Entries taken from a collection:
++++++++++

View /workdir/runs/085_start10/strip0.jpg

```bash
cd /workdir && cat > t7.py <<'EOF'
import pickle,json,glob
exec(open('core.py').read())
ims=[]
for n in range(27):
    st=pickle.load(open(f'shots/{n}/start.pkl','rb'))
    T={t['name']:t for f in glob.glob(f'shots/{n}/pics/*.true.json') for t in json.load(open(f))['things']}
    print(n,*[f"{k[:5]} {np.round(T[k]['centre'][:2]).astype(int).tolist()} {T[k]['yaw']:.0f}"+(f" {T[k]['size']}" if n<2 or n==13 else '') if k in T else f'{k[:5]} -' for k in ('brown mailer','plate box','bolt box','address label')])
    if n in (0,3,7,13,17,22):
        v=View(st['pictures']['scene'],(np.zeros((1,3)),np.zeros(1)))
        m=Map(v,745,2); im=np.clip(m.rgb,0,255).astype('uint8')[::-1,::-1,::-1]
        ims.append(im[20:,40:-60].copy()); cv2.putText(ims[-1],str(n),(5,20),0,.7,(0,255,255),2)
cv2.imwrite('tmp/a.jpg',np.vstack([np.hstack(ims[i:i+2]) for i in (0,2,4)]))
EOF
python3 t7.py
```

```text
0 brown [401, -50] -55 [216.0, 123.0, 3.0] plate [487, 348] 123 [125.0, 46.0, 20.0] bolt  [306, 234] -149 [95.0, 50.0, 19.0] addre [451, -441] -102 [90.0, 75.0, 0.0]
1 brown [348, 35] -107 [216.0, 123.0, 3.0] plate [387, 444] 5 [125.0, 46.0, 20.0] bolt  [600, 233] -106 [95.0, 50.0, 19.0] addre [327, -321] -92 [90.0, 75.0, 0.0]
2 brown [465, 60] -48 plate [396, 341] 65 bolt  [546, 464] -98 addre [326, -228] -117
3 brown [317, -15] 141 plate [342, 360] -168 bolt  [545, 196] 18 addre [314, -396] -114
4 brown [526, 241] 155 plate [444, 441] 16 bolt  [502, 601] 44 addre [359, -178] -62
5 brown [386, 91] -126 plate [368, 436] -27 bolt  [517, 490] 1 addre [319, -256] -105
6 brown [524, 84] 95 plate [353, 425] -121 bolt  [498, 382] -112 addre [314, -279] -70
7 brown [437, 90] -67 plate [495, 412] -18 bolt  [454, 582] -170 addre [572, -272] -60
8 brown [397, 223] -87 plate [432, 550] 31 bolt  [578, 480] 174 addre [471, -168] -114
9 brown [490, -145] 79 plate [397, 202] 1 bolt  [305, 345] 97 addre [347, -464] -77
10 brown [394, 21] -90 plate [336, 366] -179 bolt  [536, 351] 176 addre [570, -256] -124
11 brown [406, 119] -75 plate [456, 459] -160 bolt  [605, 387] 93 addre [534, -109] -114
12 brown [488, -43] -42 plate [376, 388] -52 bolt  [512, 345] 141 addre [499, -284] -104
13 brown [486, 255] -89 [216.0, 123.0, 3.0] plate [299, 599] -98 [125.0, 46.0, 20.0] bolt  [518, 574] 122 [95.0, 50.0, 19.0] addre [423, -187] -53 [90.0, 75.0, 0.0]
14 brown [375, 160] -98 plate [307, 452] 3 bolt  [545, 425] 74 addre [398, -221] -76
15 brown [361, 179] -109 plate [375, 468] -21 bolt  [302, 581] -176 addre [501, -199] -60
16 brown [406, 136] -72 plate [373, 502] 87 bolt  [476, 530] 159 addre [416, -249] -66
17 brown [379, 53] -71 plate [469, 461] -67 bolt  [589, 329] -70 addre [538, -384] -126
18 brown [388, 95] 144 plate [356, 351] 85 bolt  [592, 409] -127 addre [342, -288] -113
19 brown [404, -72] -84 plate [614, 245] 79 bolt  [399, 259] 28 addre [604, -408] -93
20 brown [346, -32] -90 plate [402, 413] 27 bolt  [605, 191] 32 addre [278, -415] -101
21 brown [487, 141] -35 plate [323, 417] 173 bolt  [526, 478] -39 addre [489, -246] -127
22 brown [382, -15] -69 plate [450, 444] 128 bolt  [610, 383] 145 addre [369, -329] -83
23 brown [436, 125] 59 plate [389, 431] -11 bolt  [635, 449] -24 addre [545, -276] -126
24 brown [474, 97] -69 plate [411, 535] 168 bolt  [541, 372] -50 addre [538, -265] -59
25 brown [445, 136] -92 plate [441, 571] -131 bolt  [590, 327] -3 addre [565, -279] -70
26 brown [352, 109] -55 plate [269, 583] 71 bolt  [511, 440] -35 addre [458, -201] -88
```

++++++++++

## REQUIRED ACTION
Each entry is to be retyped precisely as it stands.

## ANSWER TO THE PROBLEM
View /workdir/runs/085_start10/strip0.jpg

```bash
cd /workdir && cat > t7.py <<'EOF'
import pickle,json,glob
exec(open('core.py').read())
ims=[]
for n in range(27):
    st=pickle.load(open(f'shots/{n}/start.pkl','rb'))
    T={t['name']:t for f in glob.glob(f'shots/{n}/pics/*.true.json') for t in json.load(open(f))['things']}
    print(n,*[f"{k[:5]} {np.round(T[k]['centre'][:2]).astype(int).tolist()} {T[k]['yaw']:.0f}"+(f" {T[k]['size']}" if n<2 or n==13 else '') if k in T else f'{k[:5]} -' for k in ('brown mailer','plate box','bolt box','address label')])
    if n in (0,3,7,13,17,22):
        v=View(st['pictures']['scene'],(np.zeros((1,3)),np.zeros(1)))
        m=Map(v,745,2); im=np.clip(m.rgb,0,255).astype('uint8')[::-1,::-1,::-1]
        ims.append(im[20:,40:-60].copy()); cv2.putText(ims[-1],str(n),(5,20),0,.7,(0,255,255),2)
cv2.imwrite('tmp/a.jpg',np.vstack([np.hstack(ims[i:i+2]) for i in (0,2,4)]))
EOF
python3 t7.py
```

```text
0 brown [401, -50] -55 [216.0, 123.0, 3.0] plate [487, 348] 123 [125.0, 46.0, 20.0] bolt  [306, 234] -149 [95.0, 50.0, 19.0] addre [451, -441] -102 [90.0, 75.0, 0.0]
1 brown [348, 35] -107 [216.0, 123.0, 3.0] plate [387, 444] 5 [125.0, 46.0, 20.0] bolt  [600, 233] -106 [95.0, 50.0, 19.0] addre [327, -321] -92 [90.0, 75.0, 0.0]
2 brown [465, 60] -48 plate [396, 341] 65 bolt  [546, 464] -98 addre [326, -228] -117
3 brown [317, -15] 141 plate [342, 360] -168 bolt  [545, 196] 18 addre [314, -396] -114
4 brown [526, 241] 155 plate [444, 441] 16 bolt  [502, 601] 44 addre [359, -178] -62
5 brown [386, 91] -126 plate [368, 436] -27 bolt  [517, 490] 1 addre [319, -256] -105
6 brown [524, 84] 95 plate [353, 425] -121 bolt  [498, 382] -112 addre [314, -279] -70
7 brown [437, 90] -67 plate [495, 412] -18 bolt  [454, 582] -170 addre [572, -272] -60
8 brown [397, 223] -87 plate [432, 550] 31 bolt  [578, 480] 174 addre [471, -168] -114
9 brown [490, -145] 79 plate [397, 202] 1 bolt  [305, 345] 97 addre [347, -464] -77
10 brown [394, 21] -90 plate [336, 366] -179 bolt  [536, 351] 176 addre [570, -256] -124
11 brown [406, 119] -75 plate [456, 459] -160 bolt  [605, 387] 93 addre [534, -109] -114
12 brown [488, -43] -42 plate [376, 388] -52 bolt  [512, 345] 141 addre [499, -284] -104
13 brown [486, 255] -89 [216.0, 123.0, 3.0] plate [299, 599] -98 [125.0, 46.0, 20.0] bolt  [518, 574] 122 [95.0, 50.0, 19.0] addre [423, -187] -53 [90.0, 75.0, 0.0]
14 brown [375, 160] -98 plate [307, 452] 3 bolt  [545, 425] 74 addre [398, -221] -76
15 brown [361, 179] -109 plate [375, 468] -21 bolt  [302, 581] -176 addre [501, -199] -60
16 brown [406, 136] -72 plate [373, 502] 87 bolt  [476, 530] 159 addre [416, -249] -66
17 brown [379, 53] -71 plate [469, 461] -67 bolt  [589, 329] -70 addre [538, -384] -126
18 brown [388, 95] 144 plate [356, 351] 85 bolt  [592, 409] -127 addre [342, -288] -113
19 brown [404, -72] -84 plate [614, 245] 79 bolt  [399, 259] 28 addre [604, -408] -93
20 brown [346, -32] -90 plate [402, 413] 27 bolt  [605, 191] 32 addre [278, -415] -101
21 brown [487, 141] -35 plate [323, 417] 173 bolt  [526, 478] -39 addre [489, -246] -127
22 brown [382, -15] -69 plate [450, 444] 128 bolt  [610, 383] 145 addre [369, -329] -83
23 brown [436, 125] 59 plate [389, 431] -11 bolt  [635, 449] -24 addre [545, -276] -126
24 brown [474, 97] -69 plate [411, 535] 168 bolt  [541, 372] -50 addre [538, -265] -59
25 brown [445, 136] -92 plate [441, 571] -131 bolt  [590, 327] -3 addre [565, -279] -70
26 brown [352, 109] -55 plate [269, 583] 71 bolt  [511, 440] -35 addre [458, -201] -88
```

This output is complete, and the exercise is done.